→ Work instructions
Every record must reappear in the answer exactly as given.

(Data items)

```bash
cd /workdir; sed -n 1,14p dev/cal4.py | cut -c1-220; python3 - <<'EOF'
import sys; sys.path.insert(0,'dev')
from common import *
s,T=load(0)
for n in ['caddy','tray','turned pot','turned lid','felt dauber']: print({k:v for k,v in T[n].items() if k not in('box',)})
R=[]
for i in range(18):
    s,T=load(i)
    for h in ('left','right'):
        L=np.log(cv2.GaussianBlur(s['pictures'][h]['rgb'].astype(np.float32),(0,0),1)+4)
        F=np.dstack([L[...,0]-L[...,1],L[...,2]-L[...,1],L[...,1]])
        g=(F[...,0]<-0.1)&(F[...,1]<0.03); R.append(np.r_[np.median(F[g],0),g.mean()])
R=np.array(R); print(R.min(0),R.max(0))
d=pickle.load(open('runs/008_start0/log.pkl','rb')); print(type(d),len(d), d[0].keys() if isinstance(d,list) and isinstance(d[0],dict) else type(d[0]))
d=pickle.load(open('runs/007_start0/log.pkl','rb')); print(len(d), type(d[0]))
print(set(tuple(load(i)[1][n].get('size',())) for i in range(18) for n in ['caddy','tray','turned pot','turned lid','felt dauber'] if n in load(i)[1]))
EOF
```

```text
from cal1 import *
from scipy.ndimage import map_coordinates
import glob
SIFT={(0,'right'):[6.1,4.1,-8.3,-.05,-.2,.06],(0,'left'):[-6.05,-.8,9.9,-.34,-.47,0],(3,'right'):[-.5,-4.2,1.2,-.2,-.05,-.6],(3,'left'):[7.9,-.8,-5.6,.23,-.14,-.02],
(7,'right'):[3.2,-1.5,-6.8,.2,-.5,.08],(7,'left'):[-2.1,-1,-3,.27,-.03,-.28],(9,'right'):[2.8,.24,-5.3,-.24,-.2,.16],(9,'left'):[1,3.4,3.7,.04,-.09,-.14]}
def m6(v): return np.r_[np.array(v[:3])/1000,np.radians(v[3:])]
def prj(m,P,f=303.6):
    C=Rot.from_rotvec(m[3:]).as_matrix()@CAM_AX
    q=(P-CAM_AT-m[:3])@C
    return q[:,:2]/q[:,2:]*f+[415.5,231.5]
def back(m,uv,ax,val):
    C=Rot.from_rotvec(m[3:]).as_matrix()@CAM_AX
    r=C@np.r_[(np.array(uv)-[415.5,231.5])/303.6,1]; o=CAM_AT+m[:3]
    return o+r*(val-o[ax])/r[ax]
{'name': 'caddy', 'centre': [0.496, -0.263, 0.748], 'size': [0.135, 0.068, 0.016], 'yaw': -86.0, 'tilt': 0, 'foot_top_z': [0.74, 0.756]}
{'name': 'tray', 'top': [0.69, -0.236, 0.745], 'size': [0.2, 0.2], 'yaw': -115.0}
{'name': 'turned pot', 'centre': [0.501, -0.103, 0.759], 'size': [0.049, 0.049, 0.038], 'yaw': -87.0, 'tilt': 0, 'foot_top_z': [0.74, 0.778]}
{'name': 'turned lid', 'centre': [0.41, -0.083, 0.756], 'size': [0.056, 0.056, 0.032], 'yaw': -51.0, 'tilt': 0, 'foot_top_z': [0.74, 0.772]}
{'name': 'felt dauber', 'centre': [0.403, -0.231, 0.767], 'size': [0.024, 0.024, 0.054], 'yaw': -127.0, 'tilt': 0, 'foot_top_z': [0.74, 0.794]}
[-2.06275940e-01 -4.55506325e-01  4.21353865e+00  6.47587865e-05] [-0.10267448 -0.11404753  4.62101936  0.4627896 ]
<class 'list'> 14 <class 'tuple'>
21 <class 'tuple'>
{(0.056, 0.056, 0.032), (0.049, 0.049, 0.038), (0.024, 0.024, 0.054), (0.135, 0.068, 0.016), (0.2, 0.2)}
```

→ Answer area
```bash
cd /workdir; sed -n 1,14p dev/cal4.py | cut -c1-220; python3 - <<'EOF'
import sys; sys.path.insert(0,'dev')
from common import *
s,T=load(0)
for n in ['caddy','tray','turned pot','turned lid','felt dauber']: print({k:v for k,v in T[n].items() if k not in('box',)})
R=[]
for i in range(18):
    s,T=load(i)
    for h in ('left','right'):
        L=np.log(cv2.GaussianBlur(s['pictures'][h]['rgb'].astype(np.float32),(0,0),1)+4)
        F=np.dstack([L[...,0]-L[...,1],L[...,2]-L[...,1],L[...,1]])
        g=(F[...,0]<-0.1)&(F[...,1]<0.03); R.append(np.r_[np.median(F[g],0),g.mean()])
R=np.array(R); print(R.min(0),R.max(0))
d=pickle.load(open('runs/008_start0/log.pkl','rb')); print(type(d),len(d), d[0].keys() if isinstance(d,list) and isinstance(d[0],dict) else type(d[0]))
d=pickle.load(open('runs/007_start0/log.pkl','rb')); print(len(d), type(d[0]))
print(set(tuple(load(i)[1][n].get('size',())) for i in range(18) for n in ['caddy','tray','turned pot','turned lid','felt dauber'] if n in load(i)[1]))
EOF
```

```text
from cal1 import *
from scipy.ndimage import map_coordinates
import glob
SIFT={(0,'right'):[6.1,4.1,-8.3,-.05,-.2,.06],(0,'left'):[-6.05,-.8,9.9,-.34,-.47,0],(3,'right'):[-.5,-4.2,1.2,-.2,-.05,-.6],(3,'left'):[7.9,-.8,-5.6,.23,-.14,-.02],
(7,'right'):[3.2,-1.5,-6.8,.2,-.5,.08],(7,'left'):[-2.1,-1,-3,.27,-.03,-.28],(9,'right'):[2.8,.24,-5.3,-.24,-.2,.16],(9,'left'):[1,3.4,3.7,.04,-.09,-.14]}
def m6(v): return np.r_[np.array(v[:3])/1000,np.radians(v[3:])]
def prj(m,P,f=303.6):
    C=Rot.from_rotvec(m[3:]).as_matrix()@CAM_AX
    q=(P-CAM_AT-m[:3])@C
    return q[:,:2]/q[:,2:]*f+[415.5,231.5]
def back(m,uv,ax,val):
    C=Rot.from_rotvec(m[3:]).as_matrix()@CAM_AX
    r=C@np.r_[(np.array(uv)-[415.5,231.5])/303.6,1]; o=CAM_AT+m[:3]
    return o+r*(val-o[ax])/r[ax]
{'name': 'caddy', 'centre': [0.496, -0.263, 0.748], 'size': [0.135, 0.068, 0.016], 'yaw': -86.0, 'tilt': 0, 'foot_top_z': [0.74, 0.756]}
{'name': 'tray', 'top': [0.69, -0.236, 0.745], 'size': [0.2, 0.2], 'yaw': -115.0}
{'name': 'turned pot', 'centre': [0.501, -0.103, 0.759], 'size': [0.049, 0.049, 0.038], 'yaw': -87.0, 'tilt': 0, 'foot_top_z': [0.74, 0.778]}
{'name': 'turned lid', 'centre': [0.41, -0.083, 0.756], 'size': [0.056, 0.056, 0.032], 'yaw': -51.0, 'tilt': 0, 'foot_top_z': [0.74, 0.772]}
{'name': 'felt dauber', 'centre': [0.403, -0.231, 0.767], 'size': [0.024, 0.024, 0.054], 'yaw': -127.0, 'tilt': 0, 'foot_top_z': [0.74, 0.794]}
[-2.06275940e-01 -4.55506325e-01  4.21353865e+00  6.47587865e-05] [-0.10267448 -0.11404753  4.62101936  0.4627896 ]
<class 'list'> 14 <class 'tuple'>
21 <class 'tuple'>
{(0.056, 0.056, 0.032), (0.049, 0.049, 0.038), (0.024, 0.024, 0.054), (0.135, 0.068, 0.016), (0.2, 0.2)}
```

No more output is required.